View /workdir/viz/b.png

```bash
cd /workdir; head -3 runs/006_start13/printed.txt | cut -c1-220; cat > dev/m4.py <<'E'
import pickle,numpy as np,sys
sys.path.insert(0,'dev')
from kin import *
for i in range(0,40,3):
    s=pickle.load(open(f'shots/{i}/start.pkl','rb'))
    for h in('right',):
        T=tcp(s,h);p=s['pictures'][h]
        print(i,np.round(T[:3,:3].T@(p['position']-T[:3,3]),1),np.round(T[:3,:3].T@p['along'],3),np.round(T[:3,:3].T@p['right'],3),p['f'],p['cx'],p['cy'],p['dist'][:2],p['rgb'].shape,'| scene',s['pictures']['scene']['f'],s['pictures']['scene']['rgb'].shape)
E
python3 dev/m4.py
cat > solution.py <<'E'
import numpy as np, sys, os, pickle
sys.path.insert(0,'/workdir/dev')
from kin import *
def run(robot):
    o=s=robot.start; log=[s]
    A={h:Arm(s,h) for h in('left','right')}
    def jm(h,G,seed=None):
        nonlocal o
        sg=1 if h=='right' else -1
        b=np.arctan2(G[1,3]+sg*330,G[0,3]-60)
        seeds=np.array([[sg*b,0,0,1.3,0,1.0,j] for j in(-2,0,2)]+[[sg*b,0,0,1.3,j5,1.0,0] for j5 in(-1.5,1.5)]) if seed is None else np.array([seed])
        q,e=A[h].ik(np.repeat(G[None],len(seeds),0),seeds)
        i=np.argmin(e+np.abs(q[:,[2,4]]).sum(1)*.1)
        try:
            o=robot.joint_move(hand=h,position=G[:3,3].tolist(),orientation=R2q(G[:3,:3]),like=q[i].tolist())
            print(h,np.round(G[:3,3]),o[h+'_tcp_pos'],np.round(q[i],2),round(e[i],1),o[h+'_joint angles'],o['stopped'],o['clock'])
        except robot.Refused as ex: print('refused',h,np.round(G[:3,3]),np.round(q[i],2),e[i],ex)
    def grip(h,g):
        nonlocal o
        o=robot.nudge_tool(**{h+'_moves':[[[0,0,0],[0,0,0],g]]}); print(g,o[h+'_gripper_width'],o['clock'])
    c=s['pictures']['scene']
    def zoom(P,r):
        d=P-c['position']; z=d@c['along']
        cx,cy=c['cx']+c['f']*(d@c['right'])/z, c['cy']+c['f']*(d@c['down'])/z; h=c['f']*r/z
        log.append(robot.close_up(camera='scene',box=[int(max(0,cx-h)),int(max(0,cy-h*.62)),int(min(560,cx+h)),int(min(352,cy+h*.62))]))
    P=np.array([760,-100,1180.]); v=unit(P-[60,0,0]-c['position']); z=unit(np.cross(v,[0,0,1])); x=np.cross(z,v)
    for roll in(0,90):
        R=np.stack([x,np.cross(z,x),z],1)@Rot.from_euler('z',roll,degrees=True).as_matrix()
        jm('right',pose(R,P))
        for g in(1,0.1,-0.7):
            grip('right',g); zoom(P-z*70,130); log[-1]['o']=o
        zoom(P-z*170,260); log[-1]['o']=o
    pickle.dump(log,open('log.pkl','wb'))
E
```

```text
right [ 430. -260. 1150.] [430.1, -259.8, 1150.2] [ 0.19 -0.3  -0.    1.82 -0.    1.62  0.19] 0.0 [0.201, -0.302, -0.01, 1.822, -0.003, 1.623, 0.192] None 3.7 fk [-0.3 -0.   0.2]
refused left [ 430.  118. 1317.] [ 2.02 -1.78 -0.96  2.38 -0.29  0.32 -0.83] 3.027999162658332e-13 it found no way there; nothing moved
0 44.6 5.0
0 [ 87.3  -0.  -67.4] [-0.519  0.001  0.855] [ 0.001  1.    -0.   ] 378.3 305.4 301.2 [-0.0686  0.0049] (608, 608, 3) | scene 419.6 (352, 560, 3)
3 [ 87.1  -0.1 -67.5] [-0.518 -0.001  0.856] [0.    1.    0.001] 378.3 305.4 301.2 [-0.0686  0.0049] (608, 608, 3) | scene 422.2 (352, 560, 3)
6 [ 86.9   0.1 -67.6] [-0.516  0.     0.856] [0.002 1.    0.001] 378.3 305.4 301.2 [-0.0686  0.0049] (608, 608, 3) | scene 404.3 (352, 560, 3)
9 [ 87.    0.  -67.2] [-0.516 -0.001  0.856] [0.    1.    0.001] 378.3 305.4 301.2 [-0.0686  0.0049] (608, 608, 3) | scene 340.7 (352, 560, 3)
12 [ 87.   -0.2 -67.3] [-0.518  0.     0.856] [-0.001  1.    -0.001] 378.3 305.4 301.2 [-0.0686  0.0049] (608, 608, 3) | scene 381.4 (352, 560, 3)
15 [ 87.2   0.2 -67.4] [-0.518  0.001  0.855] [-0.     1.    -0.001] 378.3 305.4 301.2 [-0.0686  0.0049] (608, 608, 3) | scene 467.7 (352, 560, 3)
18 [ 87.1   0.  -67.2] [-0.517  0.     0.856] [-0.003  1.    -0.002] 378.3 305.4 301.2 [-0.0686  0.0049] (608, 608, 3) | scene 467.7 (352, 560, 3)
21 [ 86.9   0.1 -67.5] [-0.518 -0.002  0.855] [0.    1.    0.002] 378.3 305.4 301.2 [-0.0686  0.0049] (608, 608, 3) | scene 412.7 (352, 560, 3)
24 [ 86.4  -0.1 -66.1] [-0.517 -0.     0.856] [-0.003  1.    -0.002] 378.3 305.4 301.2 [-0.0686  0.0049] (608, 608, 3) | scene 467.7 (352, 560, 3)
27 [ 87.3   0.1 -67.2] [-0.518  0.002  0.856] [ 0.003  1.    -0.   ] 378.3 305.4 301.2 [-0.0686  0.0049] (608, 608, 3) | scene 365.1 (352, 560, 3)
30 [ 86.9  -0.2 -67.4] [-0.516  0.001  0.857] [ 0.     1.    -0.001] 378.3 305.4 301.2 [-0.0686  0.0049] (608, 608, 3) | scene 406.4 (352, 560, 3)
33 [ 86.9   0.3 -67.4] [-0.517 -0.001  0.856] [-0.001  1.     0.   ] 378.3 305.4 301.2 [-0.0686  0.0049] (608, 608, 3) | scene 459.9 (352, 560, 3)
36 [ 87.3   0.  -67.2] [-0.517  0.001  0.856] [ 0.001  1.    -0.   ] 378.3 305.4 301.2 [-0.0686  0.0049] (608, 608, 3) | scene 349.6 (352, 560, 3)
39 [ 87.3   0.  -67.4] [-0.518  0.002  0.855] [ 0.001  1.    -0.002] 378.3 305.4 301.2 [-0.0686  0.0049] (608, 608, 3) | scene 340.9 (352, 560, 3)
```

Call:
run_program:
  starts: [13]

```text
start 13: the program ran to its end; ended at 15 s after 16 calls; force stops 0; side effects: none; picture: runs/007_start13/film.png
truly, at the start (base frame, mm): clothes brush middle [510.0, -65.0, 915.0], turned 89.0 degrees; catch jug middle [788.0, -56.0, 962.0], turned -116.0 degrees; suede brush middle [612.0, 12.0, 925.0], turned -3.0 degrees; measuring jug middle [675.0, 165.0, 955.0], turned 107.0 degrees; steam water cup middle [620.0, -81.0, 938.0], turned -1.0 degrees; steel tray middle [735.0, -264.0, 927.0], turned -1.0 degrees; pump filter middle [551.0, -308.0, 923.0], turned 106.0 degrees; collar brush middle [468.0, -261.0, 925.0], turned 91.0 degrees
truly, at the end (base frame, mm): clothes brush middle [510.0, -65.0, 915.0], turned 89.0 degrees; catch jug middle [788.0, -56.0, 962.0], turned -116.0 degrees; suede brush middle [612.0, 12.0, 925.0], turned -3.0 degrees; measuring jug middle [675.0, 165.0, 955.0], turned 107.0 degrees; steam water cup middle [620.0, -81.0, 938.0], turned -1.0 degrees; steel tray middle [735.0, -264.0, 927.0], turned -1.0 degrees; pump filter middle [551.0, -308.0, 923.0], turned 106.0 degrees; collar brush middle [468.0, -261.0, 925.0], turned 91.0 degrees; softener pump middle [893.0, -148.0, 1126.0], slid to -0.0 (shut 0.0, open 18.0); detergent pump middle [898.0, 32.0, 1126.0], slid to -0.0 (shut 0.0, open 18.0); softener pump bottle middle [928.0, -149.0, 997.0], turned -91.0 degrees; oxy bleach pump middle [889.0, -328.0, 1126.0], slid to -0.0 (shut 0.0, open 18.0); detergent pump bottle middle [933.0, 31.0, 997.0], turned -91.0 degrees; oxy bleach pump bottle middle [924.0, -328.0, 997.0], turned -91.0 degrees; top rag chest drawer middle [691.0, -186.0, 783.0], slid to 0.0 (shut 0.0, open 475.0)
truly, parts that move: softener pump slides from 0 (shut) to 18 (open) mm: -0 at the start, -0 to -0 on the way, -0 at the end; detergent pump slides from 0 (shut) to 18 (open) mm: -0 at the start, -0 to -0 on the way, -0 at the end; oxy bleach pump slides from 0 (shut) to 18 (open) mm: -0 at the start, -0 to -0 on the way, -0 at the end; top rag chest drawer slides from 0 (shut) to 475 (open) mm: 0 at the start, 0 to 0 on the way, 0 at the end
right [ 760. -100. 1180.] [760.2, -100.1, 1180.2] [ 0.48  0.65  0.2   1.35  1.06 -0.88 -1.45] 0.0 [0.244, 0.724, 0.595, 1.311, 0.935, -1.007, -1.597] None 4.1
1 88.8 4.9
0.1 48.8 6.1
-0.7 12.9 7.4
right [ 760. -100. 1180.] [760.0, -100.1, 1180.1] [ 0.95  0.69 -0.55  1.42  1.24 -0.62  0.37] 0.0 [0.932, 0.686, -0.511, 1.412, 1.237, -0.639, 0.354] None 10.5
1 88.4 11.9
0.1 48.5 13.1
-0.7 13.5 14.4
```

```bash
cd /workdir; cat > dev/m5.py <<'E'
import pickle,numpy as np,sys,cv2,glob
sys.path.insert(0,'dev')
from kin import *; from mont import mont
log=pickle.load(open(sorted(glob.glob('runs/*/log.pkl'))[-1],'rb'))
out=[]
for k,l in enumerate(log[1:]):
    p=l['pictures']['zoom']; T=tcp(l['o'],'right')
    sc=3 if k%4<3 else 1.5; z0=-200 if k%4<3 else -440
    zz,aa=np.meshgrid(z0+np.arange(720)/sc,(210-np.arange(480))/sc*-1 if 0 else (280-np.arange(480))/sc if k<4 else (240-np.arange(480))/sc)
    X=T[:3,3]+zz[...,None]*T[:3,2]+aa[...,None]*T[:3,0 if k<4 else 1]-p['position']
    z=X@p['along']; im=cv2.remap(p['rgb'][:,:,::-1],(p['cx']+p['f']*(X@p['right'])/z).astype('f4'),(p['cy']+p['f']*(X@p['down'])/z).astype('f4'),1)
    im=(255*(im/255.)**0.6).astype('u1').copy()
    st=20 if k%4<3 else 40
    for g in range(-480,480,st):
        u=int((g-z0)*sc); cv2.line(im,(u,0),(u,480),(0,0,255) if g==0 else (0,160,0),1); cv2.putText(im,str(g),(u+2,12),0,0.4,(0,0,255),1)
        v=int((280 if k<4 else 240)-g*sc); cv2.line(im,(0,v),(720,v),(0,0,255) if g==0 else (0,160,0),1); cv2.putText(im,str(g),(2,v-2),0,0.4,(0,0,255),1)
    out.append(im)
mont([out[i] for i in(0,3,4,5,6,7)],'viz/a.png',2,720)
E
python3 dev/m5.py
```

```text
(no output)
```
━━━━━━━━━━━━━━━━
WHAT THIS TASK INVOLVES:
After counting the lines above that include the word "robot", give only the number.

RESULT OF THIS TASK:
6